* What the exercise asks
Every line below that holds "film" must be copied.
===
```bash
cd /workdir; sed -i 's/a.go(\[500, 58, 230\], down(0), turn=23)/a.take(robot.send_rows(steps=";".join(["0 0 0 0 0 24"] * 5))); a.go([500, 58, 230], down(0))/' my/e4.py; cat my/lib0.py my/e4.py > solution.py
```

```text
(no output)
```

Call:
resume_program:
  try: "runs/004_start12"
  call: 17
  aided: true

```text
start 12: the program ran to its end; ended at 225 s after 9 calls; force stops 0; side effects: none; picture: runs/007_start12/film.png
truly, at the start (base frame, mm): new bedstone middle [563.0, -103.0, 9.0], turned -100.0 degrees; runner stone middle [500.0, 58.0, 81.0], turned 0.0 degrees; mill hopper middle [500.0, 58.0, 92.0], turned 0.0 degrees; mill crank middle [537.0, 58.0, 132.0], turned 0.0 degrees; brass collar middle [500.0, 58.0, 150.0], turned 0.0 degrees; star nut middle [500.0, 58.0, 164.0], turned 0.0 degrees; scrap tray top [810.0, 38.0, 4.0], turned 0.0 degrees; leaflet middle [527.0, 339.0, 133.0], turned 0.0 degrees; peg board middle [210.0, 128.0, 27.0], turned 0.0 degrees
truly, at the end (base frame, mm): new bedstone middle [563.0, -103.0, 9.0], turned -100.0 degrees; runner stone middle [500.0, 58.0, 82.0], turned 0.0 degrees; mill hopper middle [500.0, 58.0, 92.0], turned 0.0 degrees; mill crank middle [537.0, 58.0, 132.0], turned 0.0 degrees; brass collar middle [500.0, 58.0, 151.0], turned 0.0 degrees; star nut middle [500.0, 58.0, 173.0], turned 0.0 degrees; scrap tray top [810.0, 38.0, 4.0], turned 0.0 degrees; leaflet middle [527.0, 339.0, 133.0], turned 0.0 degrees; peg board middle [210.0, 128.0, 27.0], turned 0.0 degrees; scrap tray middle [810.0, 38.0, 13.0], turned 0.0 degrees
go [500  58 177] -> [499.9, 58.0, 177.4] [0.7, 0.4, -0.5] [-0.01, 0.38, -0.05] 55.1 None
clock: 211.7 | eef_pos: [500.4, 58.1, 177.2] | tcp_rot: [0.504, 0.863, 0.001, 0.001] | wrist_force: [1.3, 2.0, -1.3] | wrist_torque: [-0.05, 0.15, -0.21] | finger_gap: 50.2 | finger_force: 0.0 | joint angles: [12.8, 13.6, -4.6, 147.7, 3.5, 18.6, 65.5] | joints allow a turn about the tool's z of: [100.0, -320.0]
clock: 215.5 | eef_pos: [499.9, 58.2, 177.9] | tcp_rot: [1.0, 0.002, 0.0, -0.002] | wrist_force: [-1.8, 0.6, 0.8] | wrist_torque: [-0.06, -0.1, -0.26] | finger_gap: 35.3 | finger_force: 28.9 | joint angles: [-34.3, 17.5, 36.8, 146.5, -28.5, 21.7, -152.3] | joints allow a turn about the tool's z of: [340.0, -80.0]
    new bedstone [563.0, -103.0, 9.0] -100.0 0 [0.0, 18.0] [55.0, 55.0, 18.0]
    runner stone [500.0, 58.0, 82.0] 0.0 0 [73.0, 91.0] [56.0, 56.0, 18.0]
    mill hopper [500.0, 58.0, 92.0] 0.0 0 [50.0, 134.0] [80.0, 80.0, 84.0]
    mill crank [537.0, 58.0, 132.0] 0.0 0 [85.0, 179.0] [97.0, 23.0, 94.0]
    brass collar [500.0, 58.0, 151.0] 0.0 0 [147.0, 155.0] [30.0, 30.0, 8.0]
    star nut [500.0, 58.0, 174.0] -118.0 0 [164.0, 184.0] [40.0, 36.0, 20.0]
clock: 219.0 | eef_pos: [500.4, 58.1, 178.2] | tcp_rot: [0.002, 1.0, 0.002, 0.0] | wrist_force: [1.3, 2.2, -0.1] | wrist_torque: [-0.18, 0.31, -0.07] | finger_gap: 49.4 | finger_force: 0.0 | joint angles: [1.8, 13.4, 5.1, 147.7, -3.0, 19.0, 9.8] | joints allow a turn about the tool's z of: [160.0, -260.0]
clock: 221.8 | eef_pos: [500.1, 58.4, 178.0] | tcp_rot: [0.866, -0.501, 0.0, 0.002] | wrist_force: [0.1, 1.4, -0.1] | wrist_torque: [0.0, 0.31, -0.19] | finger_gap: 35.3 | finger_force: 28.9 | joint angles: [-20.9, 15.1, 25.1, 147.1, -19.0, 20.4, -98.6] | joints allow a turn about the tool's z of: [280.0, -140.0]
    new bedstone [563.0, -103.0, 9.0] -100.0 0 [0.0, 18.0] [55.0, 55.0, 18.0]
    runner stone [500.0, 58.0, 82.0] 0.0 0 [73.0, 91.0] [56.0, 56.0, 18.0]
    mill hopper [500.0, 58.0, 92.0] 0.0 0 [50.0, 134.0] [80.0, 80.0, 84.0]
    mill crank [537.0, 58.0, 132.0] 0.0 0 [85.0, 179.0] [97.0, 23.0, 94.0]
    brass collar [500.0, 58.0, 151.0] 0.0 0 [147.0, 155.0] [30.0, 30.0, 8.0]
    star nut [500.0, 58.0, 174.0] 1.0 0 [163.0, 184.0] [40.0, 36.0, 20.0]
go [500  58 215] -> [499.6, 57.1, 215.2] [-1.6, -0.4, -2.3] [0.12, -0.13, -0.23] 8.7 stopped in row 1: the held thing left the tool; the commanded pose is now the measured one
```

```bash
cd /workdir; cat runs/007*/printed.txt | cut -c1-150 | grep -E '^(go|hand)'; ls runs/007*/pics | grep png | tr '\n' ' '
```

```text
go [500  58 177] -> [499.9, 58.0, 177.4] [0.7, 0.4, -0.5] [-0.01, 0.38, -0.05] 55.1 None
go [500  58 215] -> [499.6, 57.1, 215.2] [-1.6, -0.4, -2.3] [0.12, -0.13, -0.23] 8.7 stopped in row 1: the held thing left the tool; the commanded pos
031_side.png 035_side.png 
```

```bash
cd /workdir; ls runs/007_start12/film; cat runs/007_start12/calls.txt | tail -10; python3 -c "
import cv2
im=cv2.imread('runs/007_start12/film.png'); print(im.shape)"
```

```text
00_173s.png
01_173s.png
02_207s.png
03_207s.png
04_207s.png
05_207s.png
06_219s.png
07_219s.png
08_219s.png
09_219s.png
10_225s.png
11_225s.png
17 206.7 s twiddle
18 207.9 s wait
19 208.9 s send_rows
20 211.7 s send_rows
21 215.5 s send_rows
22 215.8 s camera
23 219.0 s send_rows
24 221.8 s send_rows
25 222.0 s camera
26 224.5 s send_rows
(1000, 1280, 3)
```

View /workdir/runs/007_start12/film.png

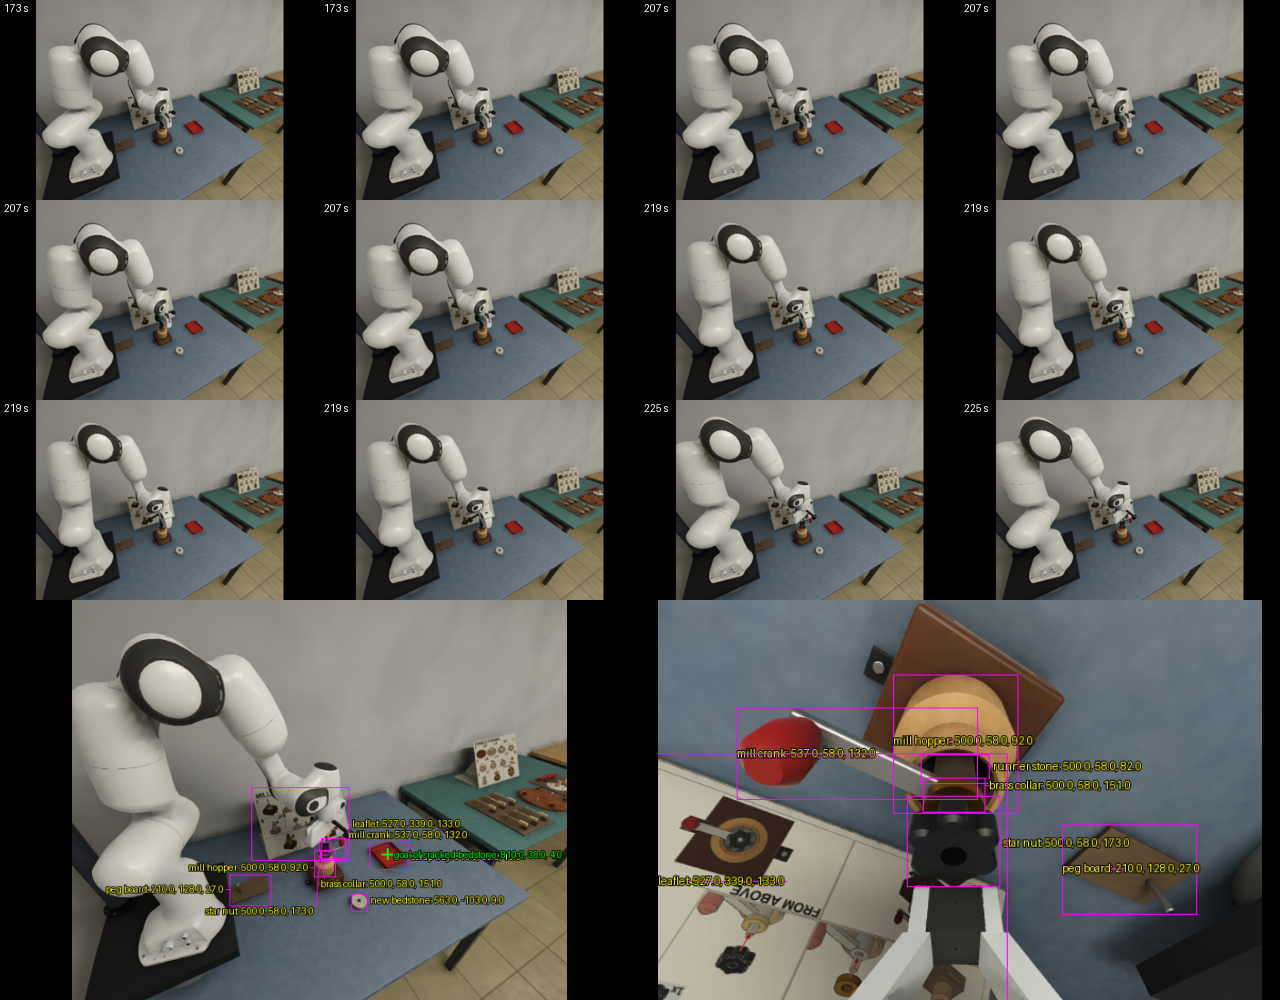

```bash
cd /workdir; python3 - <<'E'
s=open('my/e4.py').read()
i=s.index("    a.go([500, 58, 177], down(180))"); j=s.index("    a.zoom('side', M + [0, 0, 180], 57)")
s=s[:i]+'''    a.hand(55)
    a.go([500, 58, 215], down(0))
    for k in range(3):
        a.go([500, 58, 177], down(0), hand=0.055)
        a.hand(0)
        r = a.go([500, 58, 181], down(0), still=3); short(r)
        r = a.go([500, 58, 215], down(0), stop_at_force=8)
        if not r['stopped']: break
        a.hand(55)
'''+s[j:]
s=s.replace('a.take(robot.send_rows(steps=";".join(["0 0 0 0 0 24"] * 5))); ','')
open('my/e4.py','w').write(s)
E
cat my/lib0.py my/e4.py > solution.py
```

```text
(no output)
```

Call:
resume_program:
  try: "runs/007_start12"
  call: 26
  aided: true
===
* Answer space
start 12: the program ran to its end; ended at 225 s after 9 calls; force stops 0; side effects: none; picture: runs/007_start12/film.png
cd /workdir; ls runs/007_start12/film; cat runs/007_start12/calls.txt | tail -10; python3 -c "
im=cv2.imread('runs/007_start12/film.png'); print(im.shape)"
View /workdir/runs/007_start12/film.png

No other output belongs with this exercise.